A rod is a pendulum. Is a rod a clock? No, I don't think so.

A pendulum clock is a clock. Do I need to justify that claim?

From the above we conclude that a pendulum is not a pendulum clock, and a pendulum clock is not a pendulum.

Now the question arises what is a pendulum clock?

Well, I would say that its a rod and a gravitating mass. And some support structure that keeps the rod and the mass separated.

This pendulum clock is such that it gets seriously messed up by nearby extra masses, it speeds up a lot or slows down a lot.

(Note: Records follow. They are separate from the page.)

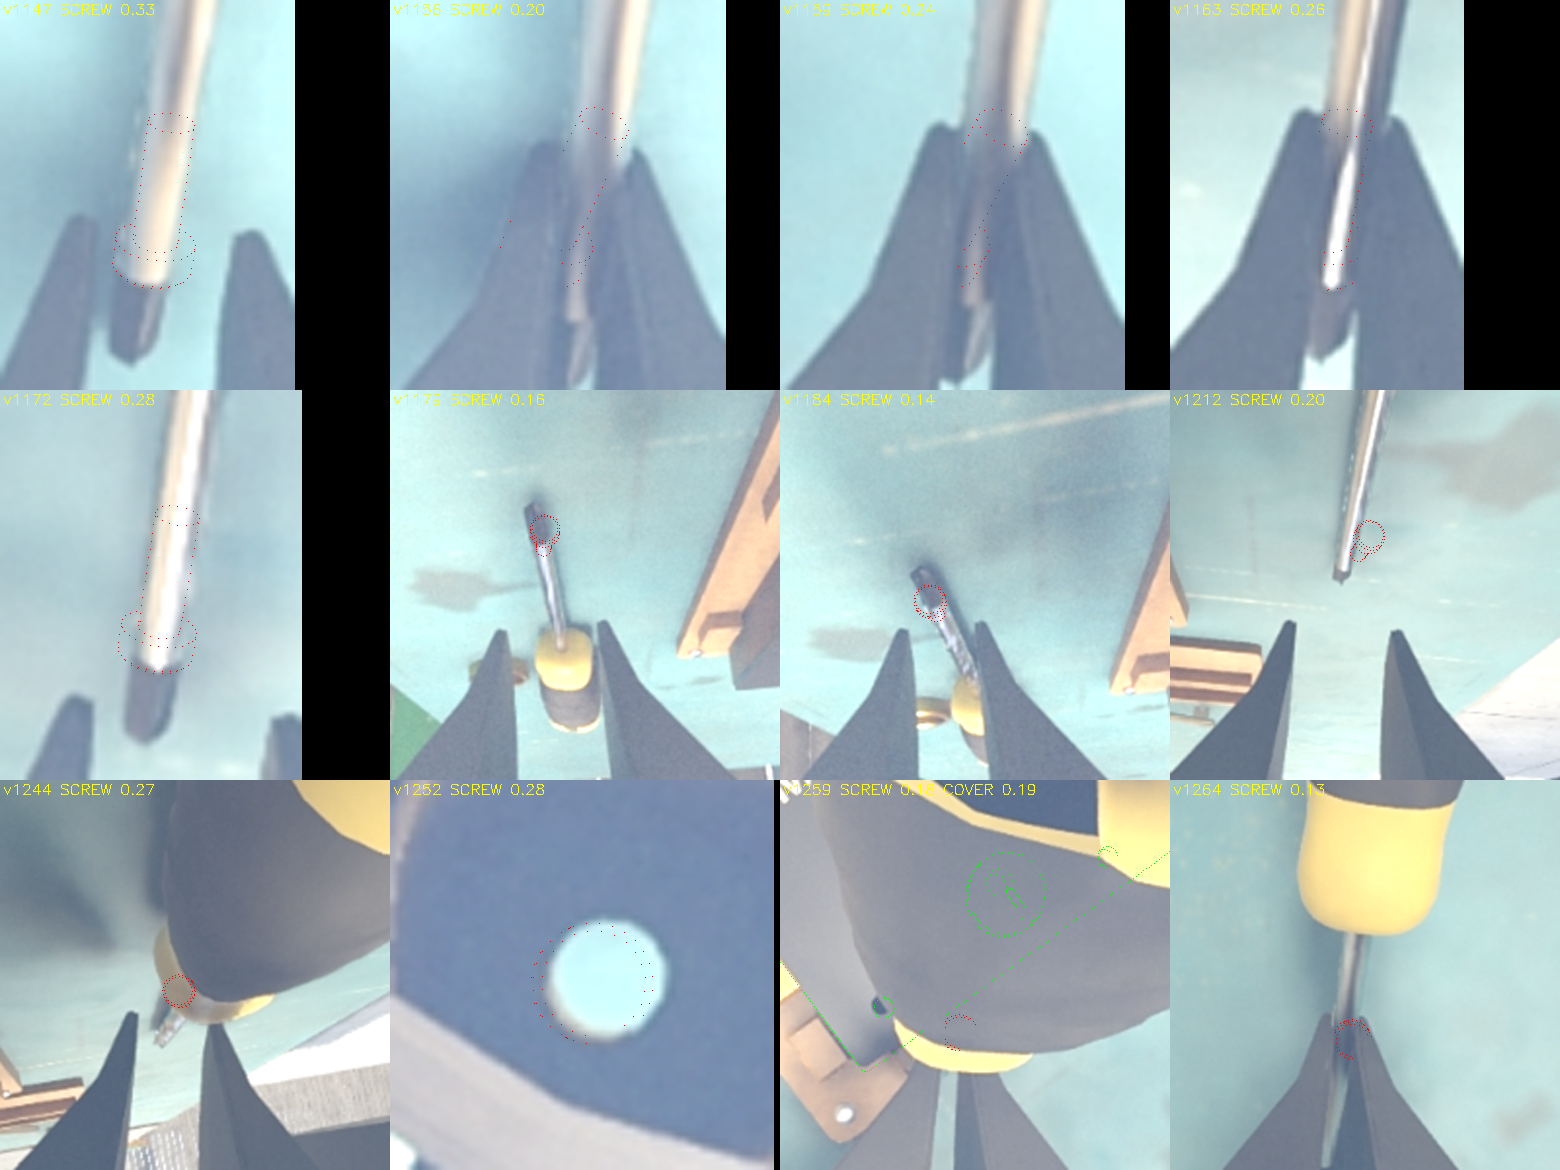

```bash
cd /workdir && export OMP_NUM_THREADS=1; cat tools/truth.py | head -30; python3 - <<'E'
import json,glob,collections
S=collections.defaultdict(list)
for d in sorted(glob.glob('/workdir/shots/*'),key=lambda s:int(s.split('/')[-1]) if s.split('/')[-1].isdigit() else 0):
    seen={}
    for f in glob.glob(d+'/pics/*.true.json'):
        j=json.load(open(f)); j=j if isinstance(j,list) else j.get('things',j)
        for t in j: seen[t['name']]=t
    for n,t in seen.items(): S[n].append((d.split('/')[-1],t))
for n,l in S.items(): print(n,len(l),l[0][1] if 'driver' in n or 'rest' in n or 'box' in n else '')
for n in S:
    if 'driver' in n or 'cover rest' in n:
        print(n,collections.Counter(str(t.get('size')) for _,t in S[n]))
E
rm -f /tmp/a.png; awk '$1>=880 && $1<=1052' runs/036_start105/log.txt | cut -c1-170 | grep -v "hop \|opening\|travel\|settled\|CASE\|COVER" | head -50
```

But if extra masses are placed symmetrically around the pendulum clock, then the clock slows down slightly as as predicted by general relativity. General relativity says that masses have that effect on clocks. That by the way is more correct statement than the "gravity has effect on clocks".

Answer 5

I believe you could see it as such, that the pendulum is capable of measuring 'time' in the configuration space, but is not a valid timekeeper in the spacetime manifold, which has 'time' as the fourth dimension in its tensors. These two 'times' are not congruent and contradicting, as you rightfully identified. This is exactly the problem between quantum mechanics (configuration space/ state space to be more precise) and the spacetime manifold. They haven't solved this, as this gets near the problem of quantum gravity.